I have a teenage relative who plays in a band. They had 2 songs on Spotify and organised their own gigs and an international label found them and offered them a deal. The first thing they did was send them to a top studio to record a single. They are now in debt and there is a good chance they won't make it, but unless you are part of it people have no idea how things work these days.
Back to young Mr Winter. After doing some more research I found out that he recorded much of the album in Guitar Centres around New York before they banned him. Yes, he is in a fairly unknown band (his words) called Geese who are signed to Partisan, and he took a sabbatical from the band to record and tour his solo album, but Partisan were horrified with the results and told him not to release it as it would flop, and he would destroy his credibility. As a compromise, they suggested that he release the most happy song as a single and then move on, but he said screw you and released the album himself on Bandcamp (Partisan probably would have distributed the physical media, but I think most of the sales were digital).
What happened next surprised everybody as the album slowly gained traction as he embarked on a solo tour playing in churches and similar places. Then the media got wind of his growing reputation and the New York Times announced him as the next Bob Dylan/Leonard Cohen! There is a lot of folklore surrounding this young man and it's hard to pin down the exact details, even his age is reported differently between publications.
Anyway, he did do a totally Gen Z thing IMO by recording the the album himself and releasing it on Bandcamp, even hiring some musicians off of craigslist. The younger generation are definitely shaking things up, and I have seen first hand how they network and get things done.
You’re completely missing the point - yes, they live online but you can’t just upload a song and expect them to somehow find it!
You need to get the music in front of an audience somehow, and nothing much has changed in how that happens. And the more money (or backers with money like say, a record label) you have, the bigger the audience it’ll reach.
If anything the Internet has made it harder for artists starting out, because rather than just gigging and hope A&R spot you - you’re now competing with rich kids who can spend on marketing themselves. And labels are increasingly only picking up artists with an existing following.

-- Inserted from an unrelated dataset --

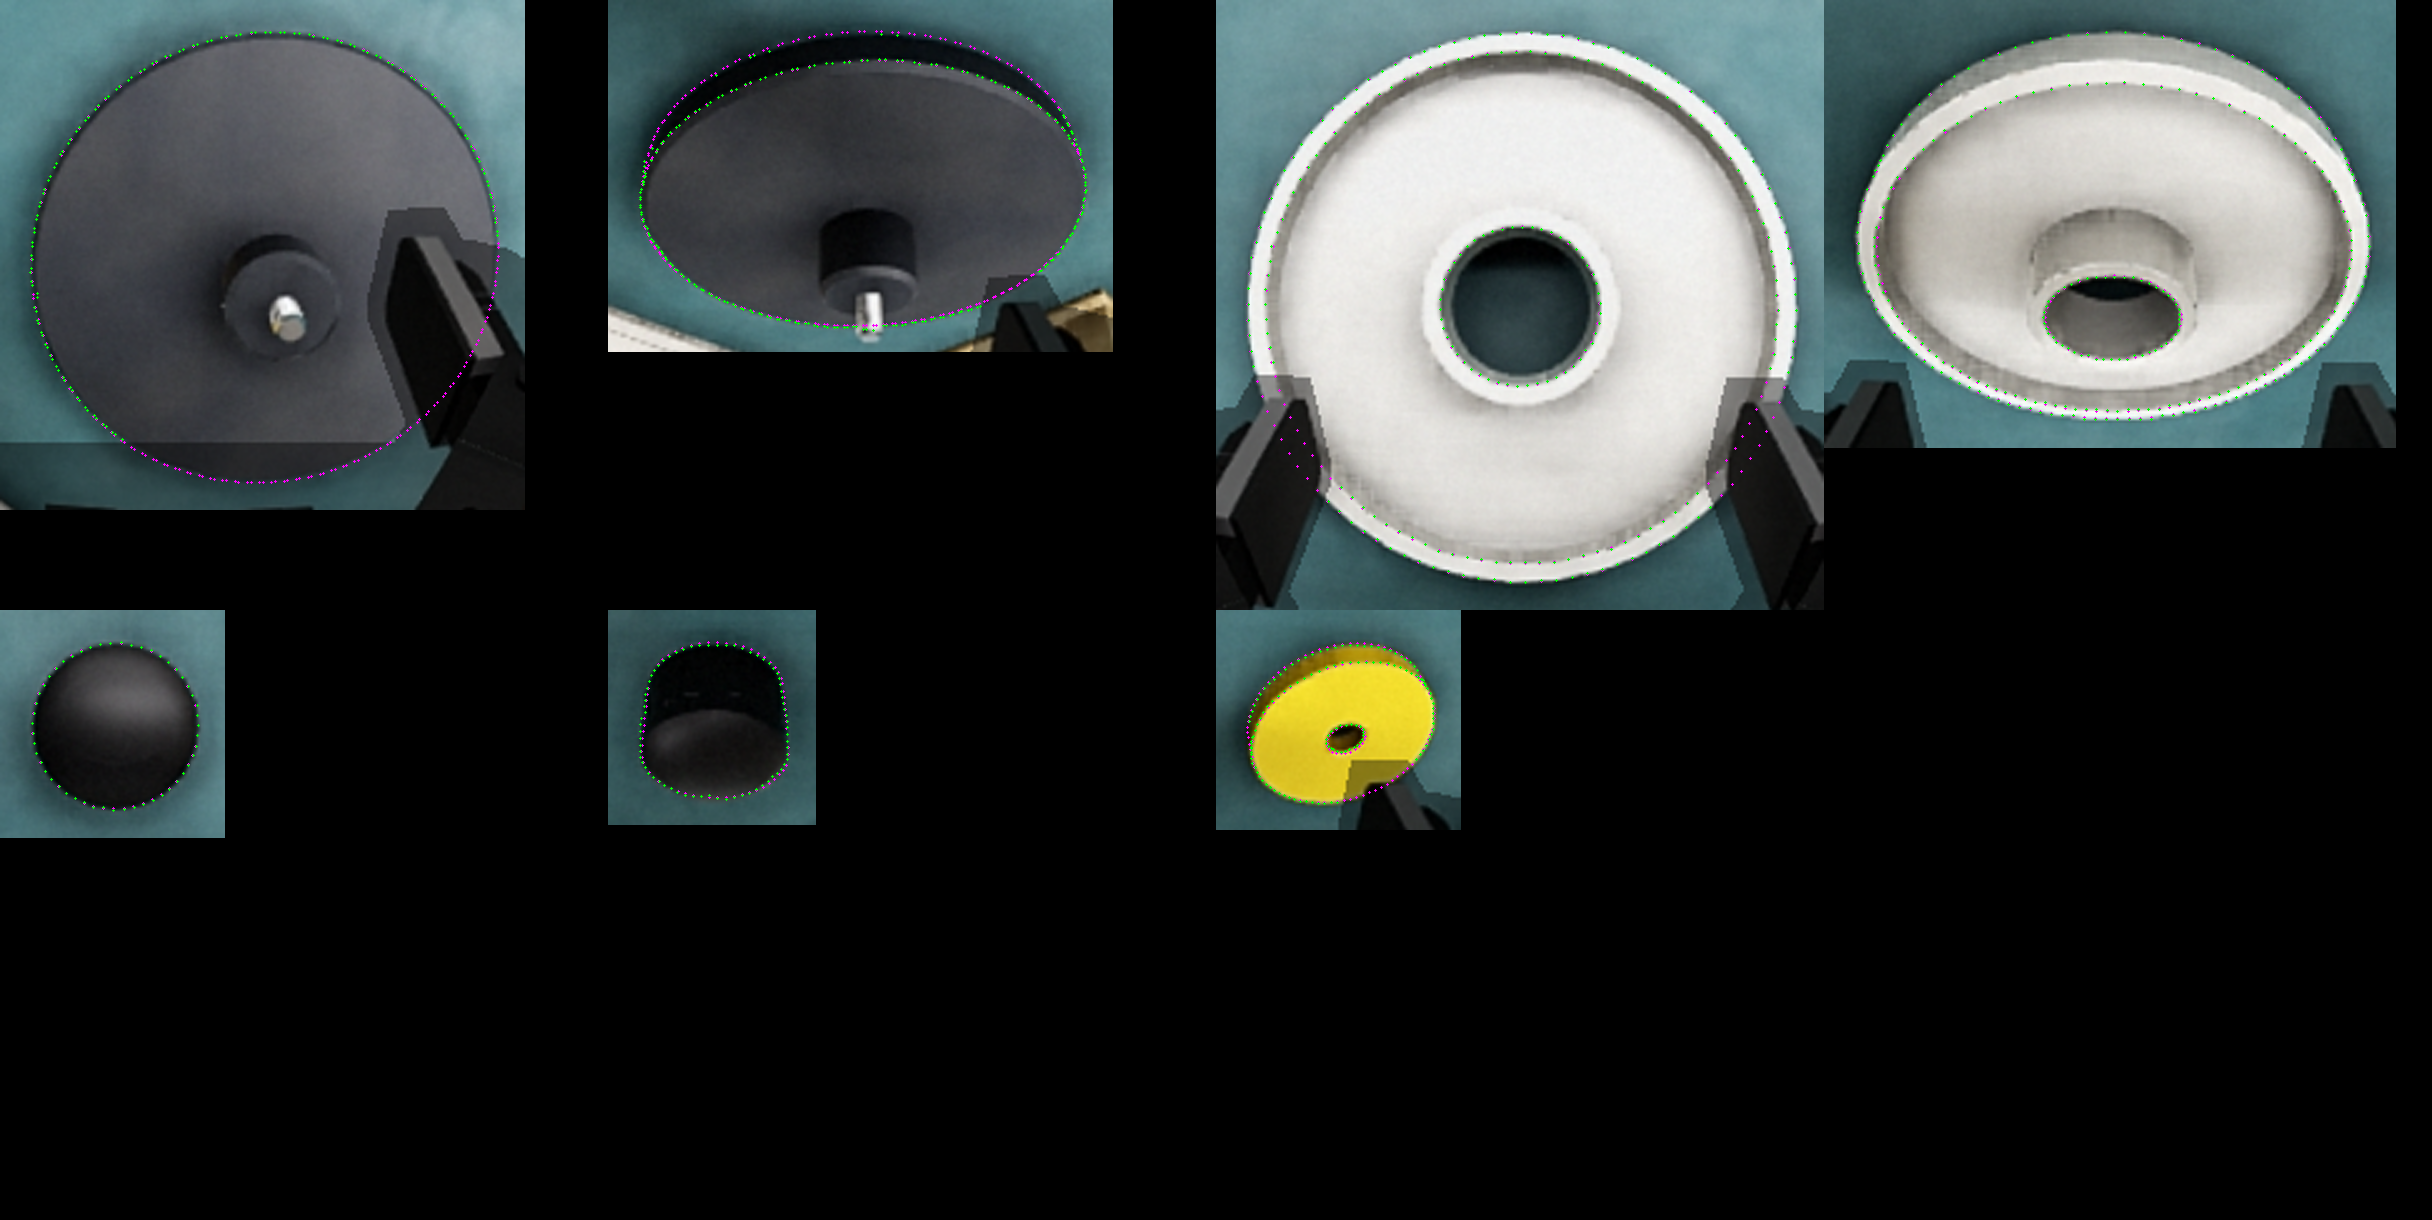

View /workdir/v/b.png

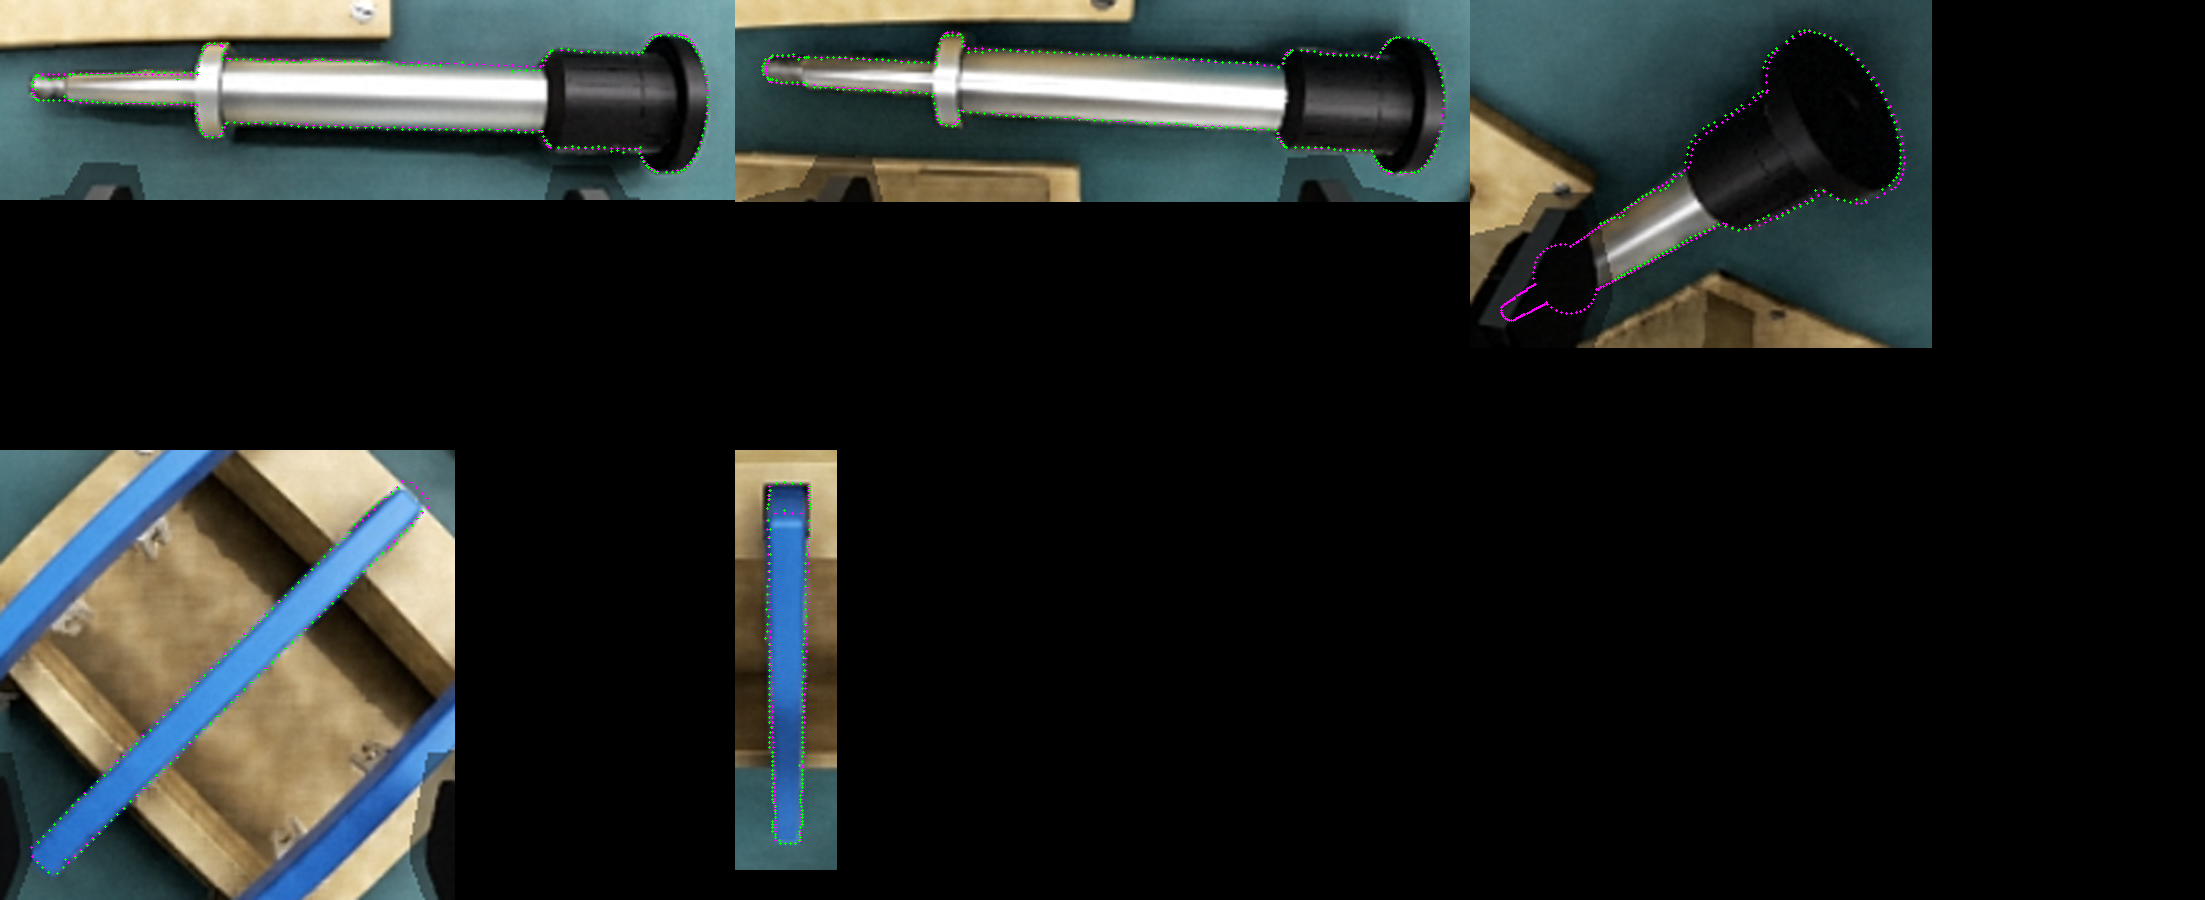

I’ve worked on many many campaigns for artists on both indies and majors, can you not accept that I may know a bit more than just “but the Internet!”?
I should add that a few of the campaigns I worked on included a “DIY artist, found on social media” backstory that was complete bullshit, and they’d actually had a £200k advance… but the press lap that stuff up.
If your relative is actually in debt to the “label”, rather than just having the money spent recording taken out of the royalties - that isn’t a label, they’ve been scammed.